The ladder, the ground and the wall form a right triangle; the ladder length (L) is the longest side of this triangle. L^2 = h^2 + x^2, where h represents the height of the point on the wall where the ladder touches the wall, and x represents the distance of the base of the ladder from the wall.
We need dh/dt, which will be negative because the top of the ladder is sliding down the wall.
Starting with h^2 + x^2 = L^2, we differentiate (and subst. known values such as x = 5 feet and 4 ft/sec to find dh/dt. Note that since the ladder length does not change, dL/dt = 0. This leaves us with
dh dx
2h ---- + 2x ----- = 0.
dt dt
Since x^2 + h^2 = 15^2 = 225, h^2 = 225 - (5 ft)^2 = 200, or
200 ft^2 = h^2. Then h = + sqrt(200 ft^2)
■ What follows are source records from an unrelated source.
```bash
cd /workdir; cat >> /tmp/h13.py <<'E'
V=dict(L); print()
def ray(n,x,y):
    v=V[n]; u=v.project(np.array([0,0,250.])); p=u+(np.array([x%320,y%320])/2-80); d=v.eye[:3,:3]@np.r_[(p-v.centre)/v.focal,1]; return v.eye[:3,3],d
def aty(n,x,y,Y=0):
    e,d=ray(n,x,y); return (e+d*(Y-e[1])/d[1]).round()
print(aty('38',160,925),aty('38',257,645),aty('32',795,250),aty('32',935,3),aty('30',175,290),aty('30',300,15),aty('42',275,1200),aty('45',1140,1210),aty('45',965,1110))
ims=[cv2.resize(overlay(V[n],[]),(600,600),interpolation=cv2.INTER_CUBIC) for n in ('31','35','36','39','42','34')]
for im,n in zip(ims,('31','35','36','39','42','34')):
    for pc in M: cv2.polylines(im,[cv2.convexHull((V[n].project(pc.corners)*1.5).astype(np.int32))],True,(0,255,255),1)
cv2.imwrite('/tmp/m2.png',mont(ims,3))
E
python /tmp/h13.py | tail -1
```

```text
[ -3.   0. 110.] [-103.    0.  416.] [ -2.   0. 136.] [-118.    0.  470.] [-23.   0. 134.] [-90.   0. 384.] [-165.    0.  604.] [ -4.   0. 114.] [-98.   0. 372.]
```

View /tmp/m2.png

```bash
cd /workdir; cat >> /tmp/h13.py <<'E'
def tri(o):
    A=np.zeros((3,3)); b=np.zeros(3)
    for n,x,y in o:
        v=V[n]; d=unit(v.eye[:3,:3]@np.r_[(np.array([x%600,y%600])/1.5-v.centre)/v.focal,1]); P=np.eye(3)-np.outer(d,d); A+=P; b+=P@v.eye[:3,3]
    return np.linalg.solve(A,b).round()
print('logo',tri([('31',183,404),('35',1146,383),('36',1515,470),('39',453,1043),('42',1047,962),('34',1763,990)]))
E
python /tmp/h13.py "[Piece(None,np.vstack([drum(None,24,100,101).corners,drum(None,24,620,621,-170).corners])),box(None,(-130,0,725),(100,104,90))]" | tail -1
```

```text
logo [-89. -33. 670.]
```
Substituting this into the differential equation, above:
2[sqrt(200)] (dh/dt) + 2 (5) (4 ft/sec) = 0. Solve this for the desired quantity, dh/dt:
[sqrt(200)] (dh/dt) + (5)(4) = 0, or
dh/dt = -20 / sqrt(200) = (-1.41 ft / sec) (answer)
This result is negative because the top of the ladder is moving downward.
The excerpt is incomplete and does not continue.